Revista AOA_40

Portada Diario El Universal, Caracas, 19/12/1923. El Universal newspaper cover, Caracas, December 19, 1923. Number 5242.

Automóviles en Caracas, 1913. Automobiles in Caracas, 1913.

GENESIS OF URBAN MODERNITY IN VENEZUELA (1920-45)

THE GÓMEZ PERIOD: CONECTIVITY, SANITATION AND URBAN AGENDA

Although lagging behind other Latin American countries, under Juan Vicente Gómez (hacendado y general que gobernó entre 1908 y 1935) Venezuela experienced advances in road and health, despite the assertions of traditional historiography. The bad reputation of the dictatorship has provoked misconceptions, both of the national urban project and of the apparent overlooking of Caracas during the 27 years of “Gomecismo”. The Orden y Progreso del Benemérito campaign represented a change of priorities regarding the Progreso y Civilización policy of the “Guzmanato” (1870-88), a political cycle dominated by Antonio Guzmán Blanco. If the civilizing priority of the latter was discarded at the beginning of the Gómez period, progress was made in the growing investment in road infrastructure and public health. On the basis of the decree of 1910 and the conclusions of the Congress of Municipalities of 1911 (Actas, 1913), conectivityand sanitation were the government priorities in terms of public works. This happened before the oil bonanza that begun towards the middle of the 1920s. Although sanitation policy had originally been imported from Europe, the Gómez administra- tion entrusted the expertise of health issues to the United States, reflecting the penetration of Venezuela by economic and technical ambassadors, led by the oil companies and the Rockefeller Foundation. In addition to sanitation - which became a national rather than an urban issue - a vast road program eclipsed the prominence that ornamentation had had in public works since the Guzman period (Almandoz, 2006 p. 225-234). By the mid-1920s, Venezuelan debts - inherited in part from railroad loans - had been paid, and Gomez's project favored the provinces over the capital. However, with the oil bonanza that began in the late 1920s, the Gómez government was able to configure a new

agenda for the growing capital.
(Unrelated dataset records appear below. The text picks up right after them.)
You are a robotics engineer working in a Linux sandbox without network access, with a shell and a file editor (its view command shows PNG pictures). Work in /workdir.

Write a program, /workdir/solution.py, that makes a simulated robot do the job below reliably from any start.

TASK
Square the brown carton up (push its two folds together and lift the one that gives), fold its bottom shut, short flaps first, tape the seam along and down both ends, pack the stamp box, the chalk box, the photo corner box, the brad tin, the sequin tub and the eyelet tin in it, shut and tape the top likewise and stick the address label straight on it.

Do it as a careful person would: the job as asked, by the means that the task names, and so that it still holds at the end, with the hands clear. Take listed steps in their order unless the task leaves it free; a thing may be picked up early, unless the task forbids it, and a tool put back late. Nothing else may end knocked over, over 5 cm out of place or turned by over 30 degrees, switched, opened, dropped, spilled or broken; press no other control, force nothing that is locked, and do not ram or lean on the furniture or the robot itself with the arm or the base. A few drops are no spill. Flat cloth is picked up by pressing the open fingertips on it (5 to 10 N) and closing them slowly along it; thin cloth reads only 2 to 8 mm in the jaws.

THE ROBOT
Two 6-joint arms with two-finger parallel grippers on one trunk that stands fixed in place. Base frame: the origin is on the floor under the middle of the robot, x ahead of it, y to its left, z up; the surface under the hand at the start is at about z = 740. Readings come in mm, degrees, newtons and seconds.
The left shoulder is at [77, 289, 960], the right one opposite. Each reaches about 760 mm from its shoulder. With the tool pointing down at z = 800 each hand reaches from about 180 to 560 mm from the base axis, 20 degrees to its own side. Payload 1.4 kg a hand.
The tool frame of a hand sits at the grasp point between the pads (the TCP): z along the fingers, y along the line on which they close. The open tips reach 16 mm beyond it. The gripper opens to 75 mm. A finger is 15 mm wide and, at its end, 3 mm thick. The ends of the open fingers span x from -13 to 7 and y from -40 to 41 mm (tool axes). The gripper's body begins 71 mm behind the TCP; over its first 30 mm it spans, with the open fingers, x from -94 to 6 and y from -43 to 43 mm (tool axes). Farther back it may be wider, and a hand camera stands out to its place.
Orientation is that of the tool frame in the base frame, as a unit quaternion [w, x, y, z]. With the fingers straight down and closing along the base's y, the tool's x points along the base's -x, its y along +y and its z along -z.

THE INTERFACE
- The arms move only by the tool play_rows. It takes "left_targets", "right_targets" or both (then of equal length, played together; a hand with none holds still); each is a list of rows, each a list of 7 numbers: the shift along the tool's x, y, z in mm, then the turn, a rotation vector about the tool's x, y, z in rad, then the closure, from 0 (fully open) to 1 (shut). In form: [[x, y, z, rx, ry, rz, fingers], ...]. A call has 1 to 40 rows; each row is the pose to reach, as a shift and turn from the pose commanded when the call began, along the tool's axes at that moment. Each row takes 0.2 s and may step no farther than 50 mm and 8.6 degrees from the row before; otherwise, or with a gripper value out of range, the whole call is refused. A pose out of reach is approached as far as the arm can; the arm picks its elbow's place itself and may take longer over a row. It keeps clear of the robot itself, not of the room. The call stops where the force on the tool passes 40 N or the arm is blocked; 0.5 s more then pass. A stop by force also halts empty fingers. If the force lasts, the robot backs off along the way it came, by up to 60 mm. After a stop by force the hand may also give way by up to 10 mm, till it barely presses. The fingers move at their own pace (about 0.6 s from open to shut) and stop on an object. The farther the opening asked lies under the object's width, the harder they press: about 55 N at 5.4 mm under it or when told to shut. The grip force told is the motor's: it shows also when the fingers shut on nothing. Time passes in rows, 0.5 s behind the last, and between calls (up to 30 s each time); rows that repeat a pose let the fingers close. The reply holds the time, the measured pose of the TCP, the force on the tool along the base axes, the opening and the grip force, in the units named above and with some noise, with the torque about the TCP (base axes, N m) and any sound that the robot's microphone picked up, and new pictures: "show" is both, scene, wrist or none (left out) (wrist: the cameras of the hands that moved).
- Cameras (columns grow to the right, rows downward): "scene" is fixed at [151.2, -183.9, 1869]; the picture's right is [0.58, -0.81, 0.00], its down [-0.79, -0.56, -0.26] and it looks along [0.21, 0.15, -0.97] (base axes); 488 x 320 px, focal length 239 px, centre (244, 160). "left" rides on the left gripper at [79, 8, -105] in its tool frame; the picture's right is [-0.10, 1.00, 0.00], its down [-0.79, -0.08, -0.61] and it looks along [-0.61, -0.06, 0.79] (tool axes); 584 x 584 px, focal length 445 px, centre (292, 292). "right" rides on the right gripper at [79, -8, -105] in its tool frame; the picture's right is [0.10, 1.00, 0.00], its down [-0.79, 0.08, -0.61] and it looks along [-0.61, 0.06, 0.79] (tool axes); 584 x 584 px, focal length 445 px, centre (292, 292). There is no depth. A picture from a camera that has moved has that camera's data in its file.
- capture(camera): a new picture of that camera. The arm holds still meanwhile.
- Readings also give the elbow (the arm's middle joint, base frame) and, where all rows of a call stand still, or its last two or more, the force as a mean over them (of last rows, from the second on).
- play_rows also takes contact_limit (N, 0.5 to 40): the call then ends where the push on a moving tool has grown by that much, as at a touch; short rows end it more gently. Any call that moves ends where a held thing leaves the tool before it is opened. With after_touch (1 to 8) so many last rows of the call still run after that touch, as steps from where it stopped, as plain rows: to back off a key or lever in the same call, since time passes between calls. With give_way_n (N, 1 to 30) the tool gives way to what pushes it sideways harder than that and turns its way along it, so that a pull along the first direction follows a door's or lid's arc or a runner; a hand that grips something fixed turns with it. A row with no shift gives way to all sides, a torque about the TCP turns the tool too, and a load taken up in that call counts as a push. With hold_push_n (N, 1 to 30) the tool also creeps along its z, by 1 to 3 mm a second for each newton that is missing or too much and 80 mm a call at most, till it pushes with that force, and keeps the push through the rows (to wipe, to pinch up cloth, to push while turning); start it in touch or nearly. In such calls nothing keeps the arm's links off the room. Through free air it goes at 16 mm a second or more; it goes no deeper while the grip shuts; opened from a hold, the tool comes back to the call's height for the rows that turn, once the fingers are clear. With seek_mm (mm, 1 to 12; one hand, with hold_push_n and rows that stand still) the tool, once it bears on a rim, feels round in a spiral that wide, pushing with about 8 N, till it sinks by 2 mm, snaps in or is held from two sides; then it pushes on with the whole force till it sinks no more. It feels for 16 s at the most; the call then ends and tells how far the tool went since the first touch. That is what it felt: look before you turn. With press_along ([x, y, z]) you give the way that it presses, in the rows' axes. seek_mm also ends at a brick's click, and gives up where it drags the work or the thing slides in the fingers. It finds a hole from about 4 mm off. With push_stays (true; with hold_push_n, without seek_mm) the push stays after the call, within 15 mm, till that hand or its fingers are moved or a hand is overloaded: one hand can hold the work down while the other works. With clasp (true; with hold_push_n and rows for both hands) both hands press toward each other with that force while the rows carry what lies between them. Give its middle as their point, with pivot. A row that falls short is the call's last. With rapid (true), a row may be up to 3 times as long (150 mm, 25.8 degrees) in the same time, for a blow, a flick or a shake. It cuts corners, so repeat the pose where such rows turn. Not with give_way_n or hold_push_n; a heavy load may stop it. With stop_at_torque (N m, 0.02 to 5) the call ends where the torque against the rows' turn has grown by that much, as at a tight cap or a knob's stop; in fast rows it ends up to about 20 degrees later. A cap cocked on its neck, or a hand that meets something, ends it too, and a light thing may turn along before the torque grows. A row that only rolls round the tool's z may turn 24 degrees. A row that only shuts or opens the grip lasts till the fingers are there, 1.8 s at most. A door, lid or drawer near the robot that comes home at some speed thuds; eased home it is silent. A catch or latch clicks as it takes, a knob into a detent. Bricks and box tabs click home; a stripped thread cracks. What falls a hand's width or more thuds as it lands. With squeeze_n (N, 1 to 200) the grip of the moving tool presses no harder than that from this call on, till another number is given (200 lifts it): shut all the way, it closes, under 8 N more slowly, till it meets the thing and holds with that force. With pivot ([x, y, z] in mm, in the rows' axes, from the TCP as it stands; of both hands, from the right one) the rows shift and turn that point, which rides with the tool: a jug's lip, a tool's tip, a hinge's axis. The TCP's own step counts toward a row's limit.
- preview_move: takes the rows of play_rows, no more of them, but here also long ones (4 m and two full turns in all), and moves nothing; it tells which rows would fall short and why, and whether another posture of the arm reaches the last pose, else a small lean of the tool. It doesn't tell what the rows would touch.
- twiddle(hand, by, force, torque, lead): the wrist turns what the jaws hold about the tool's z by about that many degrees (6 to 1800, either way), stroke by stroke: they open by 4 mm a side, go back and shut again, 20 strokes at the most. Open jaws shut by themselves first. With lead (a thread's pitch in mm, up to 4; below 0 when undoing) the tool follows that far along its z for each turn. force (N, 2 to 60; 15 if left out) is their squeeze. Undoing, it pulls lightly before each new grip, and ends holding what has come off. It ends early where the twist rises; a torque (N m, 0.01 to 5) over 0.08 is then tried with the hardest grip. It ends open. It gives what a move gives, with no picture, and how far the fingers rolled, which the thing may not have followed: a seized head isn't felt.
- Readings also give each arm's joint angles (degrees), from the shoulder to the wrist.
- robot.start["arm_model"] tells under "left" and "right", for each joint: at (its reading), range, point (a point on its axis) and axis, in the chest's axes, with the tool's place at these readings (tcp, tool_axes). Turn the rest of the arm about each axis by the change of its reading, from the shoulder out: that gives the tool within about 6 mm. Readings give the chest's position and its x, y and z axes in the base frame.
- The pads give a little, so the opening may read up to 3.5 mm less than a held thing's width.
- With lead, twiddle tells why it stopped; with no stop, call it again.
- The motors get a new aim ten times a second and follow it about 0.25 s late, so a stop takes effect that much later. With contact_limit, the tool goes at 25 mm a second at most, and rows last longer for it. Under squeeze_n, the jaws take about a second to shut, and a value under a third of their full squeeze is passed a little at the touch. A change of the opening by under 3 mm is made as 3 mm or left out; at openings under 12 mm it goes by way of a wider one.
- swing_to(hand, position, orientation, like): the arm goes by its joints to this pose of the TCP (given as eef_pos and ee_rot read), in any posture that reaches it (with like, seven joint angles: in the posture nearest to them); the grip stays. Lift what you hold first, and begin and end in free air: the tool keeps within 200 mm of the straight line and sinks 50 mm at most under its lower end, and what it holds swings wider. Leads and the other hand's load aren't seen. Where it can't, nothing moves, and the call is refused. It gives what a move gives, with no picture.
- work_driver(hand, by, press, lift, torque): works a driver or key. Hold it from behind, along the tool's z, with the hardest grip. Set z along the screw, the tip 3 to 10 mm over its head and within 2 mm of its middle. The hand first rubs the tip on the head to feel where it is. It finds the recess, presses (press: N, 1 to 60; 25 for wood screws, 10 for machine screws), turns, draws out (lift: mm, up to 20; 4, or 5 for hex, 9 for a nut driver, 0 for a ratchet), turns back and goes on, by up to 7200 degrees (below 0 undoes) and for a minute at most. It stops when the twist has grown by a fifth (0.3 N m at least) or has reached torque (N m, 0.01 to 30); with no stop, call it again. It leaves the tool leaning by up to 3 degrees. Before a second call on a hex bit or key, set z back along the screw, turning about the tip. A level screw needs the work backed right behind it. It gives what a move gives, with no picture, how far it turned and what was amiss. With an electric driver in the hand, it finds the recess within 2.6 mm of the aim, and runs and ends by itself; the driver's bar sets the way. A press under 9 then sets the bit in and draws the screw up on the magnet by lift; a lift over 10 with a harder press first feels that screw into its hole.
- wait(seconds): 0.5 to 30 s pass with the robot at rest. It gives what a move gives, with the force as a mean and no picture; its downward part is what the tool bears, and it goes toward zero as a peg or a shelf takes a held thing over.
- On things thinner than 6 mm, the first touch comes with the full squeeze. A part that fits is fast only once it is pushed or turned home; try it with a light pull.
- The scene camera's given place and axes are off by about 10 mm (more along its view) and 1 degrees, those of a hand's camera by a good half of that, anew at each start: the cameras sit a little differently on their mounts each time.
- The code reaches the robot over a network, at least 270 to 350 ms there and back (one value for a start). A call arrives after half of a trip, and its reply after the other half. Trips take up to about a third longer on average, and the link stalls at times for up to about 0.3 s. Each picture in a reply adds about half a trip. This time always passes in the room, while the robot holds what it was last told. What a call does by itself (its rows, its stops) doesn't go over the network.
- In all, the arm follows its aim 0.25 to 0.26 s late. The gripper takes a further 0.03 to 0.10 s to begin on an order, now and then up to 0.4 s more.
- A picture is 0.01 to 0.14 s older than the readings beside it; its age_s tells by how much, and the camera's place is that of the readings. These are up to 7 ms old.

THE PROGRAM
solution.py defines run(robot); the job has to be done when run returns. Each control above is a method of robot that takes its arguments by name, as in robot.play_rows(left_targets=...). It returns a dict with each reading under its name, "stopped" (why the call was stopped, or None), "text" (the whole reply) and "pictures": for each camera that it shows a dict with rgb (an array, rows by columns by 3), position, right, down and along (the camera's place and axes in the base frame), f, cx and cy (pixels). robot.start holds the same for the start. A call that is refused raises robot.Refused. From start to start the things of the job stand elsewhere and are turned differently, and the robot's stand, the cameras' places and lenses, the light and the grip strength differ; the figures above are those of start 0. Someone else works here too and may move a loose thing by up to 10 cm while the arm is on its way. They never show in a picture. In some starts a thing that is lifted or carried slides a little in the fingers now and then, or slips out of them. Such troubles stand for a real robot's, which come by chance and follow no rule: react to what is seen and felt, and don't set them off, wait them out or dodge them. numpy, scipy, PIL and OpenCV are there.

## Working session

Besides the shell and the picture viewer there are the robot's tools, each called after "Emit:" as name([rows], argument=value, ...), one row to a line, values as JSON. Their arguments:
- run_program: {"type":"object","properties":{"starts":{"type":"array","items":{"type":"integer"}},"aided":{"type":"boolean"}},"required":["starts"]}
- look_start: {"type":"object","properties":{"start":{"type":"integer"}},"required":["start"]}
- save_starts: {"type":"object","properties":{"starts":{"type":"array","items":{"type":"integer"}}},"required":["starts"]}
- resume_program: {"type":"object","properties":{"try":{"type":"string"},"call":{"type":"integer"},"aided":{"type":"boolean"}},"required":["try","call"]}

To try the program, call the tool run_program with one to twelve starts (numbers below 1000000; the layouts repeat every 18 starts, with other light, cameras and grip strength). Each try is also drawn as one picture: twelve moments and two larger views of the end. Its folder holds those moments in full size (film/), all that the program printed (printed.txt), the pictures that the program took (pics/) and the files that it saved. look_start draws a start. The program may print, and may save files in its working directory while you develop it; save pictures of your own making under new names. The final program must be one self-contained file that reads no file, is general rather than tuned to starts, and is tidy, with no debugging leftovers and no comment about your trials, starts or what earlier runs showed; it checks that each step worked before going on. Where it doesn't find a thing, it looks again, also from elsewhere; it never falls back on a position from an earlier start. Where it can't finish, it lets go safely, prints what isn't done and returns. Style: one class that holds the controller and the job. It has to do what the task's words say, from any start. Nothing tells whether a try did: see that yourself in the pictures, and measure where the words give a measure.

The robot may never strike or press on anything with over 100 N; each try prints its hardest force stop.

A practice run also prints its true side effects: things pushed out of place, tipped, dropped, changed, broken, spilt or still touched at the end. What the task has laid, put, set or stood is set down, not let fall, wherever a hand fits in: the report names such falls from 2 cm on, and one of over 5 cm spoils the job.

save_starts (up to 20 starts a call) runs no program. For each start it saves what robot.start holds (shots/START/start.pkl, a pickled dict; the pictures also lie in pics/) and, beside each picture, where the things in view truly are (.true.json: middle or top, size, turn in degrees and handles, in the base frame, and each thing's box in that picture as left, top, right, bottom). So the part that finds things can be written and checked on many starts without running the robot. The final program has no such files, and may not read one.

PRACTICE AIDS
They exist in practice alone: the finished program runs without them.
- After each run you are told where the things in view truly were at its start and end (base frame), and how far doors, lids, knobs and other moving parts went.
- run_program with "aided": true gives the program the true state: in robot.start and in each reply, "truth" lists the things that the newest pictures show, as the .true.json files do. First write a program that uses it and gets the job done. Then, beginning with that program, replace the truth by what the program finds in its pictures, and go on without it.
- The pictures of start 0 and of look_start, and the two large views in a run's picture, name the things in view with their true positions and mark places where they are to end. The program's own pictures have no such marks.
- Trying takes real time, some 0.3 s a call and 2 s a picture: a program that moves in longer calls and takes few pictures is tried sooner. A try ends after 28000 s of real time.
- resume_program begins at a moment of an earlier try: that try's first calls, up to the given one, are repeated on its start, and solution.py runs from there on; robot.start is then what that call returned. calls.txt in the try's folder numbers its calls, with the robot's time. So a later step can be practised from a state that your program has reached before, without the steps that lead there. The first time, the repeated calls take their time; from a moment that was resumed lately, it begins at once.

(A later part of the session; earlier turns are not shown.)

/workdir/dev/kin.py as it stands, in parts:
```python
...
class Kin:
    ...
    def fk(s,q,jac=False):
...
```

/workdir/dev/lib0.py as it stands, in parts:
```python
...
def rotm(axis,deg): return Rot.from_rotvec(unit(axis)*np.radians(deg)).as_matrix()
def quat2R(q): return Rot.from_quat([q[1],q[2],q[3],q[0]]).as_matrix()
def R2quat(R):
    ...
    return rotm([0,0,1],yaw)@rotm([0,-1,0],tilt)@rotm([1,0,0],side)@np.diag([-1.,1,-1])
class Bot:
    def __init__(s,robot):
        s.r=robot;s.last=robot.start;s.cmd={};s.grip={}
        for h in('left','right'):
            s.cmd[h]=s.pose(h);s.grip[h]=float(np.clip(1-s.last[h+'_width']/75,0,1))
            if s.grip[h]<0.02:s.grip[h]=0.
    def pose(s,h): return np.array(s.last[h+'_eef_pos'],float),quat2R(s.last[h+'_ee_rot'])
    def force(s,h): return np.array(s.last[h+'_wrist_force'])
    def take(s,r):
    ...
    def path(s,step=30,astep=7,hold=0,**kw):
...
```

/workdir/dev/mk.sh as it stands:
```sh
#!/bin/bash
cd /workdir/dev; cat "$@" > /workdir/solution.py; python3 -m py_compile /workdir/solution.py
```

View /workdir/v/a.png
Countless traffic ordinances, responding to the growing use of the automobile in Caracas and other Venezuelan cities, as well as the appearance of new urban developments to the east, were also incorporated as a central theme. In order to solve the problems of the congested city, the Urban and Rural Police Ordinance of 1926 updated sanitary and technical controls; later, the Civil Architecture Ordinance of 1930 was the first attempt to control the design and facilities of the new residential areas. Finally, the need to provide housing for the working class was acknowledged through the creation of the Banco Obrero in 1928, a fundamental piece in the Gómez urban administration. Even accepting the myth of the “forgotten” Caracas of the Gómez era, it must be revised from the urban perspective. The administration of the Benemérito increased the municipal powers of the urban police, included for the first time in the constitution of 1925, while at the same time issuing new ordinances. On the other hand, it is true that Gómez did not undertake an urban plan for Caracas, unlike his Latin American counterparts, who had plans since the 1920s (Almandoz, 2017 p. 275-298). The Gómez era must be seen as part of the birth of urbanism between centuries, and not as a new urban episode. Even though the Gómez administration did not acknowledge an urban challenge, it must be accepted that, within the framework of the national road and sanitation plans, the local transportation, urban expansion and housing agenda gathered the components for urban reform in the democratic capital, where modern Venezuelan urbanism would crystallize by the end of the 30s.